For Kuderer, the accelerated approval is only a first step. “The trial included few or no patients with high TMB for many tumor types of interest, and we still need to study responses in larger numbers of patients for most tumor types to reliably understand which patients are most likely to respond to the drug,” she says. Kuderer points out that the medical community needs to see additional data to better define what should be considered high TMB in each tumor type. Prior studies have shown that some tumor types show a reasonable chance to respond to immunotherapy only at higher TMB levels than the threshold of 10 or more mutations per million base pairs used in the FDA approval.

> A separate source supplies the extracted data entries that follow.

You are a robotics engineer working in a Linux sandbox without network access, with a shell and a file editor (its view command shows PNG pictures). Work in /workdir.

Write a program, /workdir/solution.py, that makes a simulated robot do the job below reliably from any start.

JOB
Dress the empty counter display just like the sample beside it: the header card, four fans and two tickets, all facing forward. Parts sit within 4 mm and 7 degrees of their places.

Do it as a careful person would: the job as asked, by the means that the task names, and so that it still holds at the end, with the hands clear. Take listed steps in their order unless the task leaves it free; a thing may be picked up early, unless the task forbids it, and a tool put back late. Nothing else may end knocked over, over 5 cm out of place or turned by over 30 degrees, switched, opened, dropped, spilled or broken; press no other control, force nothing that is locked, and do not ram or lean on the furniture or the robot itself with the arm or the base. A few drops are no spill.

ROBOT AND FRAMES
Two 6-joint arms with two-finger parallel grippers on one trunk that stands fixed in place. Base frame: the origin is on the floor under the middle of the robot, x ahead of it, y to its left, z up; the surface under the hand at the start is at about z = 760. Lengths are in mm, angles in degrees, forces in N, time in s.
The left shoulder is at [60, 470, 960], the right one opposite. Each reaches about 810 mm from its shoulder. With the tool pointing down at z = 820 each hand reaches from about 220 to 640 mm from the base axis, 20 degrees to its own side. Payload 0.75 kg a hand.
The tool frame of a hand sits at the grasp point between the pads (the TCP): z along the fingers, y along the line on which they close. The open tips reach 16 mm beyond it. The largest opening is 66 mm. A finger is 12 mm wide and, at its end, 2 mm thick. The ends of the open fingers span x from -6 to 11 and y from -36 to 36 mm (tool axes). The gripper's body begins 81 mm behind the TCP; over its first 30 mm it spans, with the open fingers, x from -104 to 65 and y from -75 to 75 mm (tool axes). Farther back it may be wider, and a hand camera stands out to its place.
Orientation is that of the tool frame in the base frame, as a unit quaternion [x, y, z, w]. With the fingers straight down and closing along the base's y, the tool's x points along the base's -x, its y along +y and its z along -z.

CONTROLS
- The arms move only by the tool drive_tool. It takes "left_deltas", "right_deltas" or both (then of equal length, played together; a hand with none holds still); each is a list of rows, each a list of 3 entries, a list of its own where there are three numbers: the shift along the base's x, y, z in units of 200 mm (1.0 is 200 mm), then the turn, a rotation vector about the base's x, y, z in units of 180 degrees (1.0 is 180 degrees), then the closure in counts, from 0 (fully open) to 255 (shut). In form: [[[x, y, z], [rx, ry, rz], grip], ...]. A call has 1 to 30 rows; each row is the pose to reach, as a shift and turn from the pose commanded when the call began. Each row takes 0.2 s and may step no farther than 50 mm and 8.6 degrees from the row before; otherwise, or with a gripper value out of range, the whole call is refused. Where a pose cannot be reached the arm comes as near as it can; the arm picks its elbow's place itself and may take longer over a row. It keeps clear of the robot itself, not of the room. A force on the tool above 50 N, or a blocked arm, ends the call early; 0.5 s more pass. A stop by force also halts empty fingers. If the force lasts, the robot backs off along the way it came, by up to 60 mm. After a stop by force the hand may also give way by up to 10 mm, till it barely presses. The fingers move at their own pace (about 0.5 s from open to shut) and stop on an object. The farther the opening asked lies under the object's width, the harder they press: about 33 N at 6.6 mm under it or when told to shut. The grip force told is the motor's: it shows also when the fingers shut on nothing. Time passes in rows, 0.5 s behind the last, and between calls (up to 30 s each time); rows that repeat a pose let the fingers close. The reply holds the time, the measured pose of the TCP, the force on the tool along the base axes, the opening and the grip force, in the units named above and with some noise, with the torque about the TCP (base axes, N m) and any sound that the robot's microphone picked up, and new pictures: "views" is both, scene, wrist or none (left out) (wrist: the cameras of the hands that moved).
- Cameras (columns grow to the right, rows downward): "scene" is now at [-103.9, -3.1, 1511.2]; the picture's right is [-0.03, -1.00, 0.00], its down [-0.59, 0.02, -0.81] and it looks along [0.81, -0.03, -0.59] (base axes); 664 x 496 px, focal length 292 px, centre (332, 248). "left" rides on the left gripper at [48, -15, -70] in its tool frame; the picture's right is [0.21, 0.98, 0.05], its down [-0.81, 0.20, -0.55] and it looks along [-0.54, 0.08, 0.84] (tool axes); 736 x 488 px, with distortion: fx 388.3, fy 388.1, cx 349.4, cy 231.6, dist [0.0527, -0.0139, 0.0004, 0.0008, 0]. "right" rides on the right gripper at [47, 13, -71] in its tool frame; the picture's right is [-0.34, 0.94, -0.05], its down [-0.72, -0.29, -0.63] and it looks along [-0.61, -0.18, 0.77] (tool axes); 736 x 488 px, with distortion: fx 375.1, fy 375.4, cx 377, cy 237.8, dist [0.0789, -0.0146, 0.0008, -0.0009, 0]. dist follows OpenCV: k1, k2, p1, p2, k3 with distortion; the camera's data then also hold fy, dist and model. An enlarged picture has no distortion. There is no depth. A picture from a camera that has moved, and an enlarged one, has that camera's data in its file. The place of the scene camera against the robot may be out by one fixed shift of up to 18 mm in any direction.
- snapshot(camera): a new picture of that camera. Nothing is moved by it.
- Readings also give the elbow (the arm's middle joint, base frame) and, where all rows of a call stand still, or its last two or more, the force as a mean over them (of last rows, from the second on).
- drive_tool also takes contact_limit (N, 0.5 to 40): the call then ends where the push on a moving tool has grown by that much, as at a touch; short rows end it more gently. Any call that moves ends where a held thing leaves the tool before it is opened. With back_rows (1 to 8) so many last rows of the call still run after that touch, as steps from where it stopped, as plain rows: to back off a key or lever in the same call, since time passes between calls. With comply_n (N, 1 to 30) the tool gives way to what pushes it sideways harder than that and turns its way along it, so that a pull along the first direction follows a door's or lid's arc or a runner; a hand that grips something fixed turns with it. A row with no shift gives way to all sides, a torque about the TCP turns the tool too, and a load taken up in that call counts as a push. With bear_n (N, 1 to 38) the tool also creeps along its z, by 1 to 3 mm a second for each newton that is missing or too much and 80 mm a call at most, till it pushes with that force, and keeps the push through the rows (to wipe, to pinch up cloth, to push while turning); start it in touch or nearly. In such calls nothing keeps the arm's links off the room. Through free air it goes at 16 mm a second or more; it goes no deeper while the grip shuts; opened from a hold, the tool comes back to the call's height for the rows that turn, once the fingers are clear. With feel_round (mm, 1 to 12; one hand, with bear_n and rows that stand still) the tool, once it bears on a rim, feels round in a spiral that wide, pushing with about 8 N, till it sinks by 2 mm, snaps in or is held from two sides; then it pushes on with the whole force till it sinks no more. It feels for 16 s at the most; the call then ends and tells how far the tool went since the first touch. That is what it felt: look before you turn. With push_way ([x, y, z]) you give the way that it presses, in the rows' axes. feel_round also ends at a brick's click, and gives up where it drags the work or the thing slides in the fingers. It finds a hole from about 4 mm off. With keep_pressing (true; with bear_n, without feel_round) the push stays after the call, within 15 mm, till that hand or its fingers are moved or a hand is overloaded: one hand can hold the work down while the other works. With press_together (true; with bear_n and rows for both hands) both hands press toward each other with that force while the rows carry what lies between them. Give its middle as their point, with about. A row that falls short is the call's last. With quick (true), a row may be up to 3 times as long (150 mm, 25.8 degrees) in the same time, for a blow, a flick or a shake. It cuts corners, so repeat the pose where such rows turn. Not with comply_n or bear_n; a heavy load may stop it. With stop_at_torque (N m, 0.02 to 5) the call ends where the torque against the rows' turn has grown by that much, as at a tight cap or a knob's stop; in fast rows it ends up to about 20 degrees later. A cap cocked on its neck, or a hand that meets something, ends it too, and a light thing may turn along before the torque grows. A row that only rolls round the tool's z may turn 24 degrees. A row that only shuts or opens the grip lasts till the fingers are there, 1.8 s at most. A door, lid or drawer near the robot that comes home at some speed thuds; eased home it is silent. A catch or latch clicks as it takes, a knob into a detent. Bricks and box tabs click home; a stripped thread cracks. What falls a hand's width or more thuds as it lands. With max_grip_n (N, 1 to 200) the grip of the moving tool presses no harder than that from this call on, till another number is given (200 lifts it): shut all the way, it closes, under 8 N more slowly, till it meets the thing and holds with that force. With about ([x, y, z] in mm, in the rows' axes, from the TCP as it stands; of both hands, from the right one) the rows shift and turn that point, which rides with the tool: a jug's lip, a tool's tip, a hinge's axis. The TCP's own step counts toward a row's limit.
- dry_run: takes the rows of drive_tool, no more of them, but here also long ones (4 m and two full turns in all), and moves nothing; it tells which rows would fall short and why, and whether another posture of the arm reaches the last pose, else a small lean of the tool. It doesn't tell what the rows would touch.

Vinay Prasad, a medical oncologist at the University of California, San Francisco, and Alfredo Addeo, an oncologist at the Geneva University Hospital in Switzerland, criticized the approval in an editorial published in the September 2020 issue of the Annals of Oncology, laying out twelve reasons why the FDA’s decision was unwise.
An important omission, argues Prasad, is the lack of meaningful data on frequently occurring cancer types. Prasad gives the example of a prostate cancer patient whose cancer meets the definition of high TMB and who has limited options for therapy. “Should I give the patient [Keytruda] or another drug? I do not know. Keytruda is approved for this patient but there is no trial data on prostate cancer.” Prasad adds that the answer will not likely ever be available because of the limited requirement of the manufacturer to follow up and test patients with a wide range of tumor types.
An additional criticism involves the survival results from the phase II trial. The median overall survival was actually higher in the patients who did not have a high TMB, for whom the drug is not approved. These patients who did not have high TMB and took Keytruda lived a median 13 months, compared to 11.7 months for people with high TMB who took Keytruda.
With the high cost of Keytruda—which has a list price of more than $165,000 over the course of a year—oncologists and patients have a right to know whether a patient is likely to respond to therapy before prescribing the drug, Prasad says.
“This is the absolutely lowest bar for drug approval, allowing a company to sell their expensive drugs,” Prasad told Cancer Today. “Which patients will benefit from receiving this therapy? We really don’t know. The study results do not provide useful information for oncologists to make good therapeutic decisions for their patients.”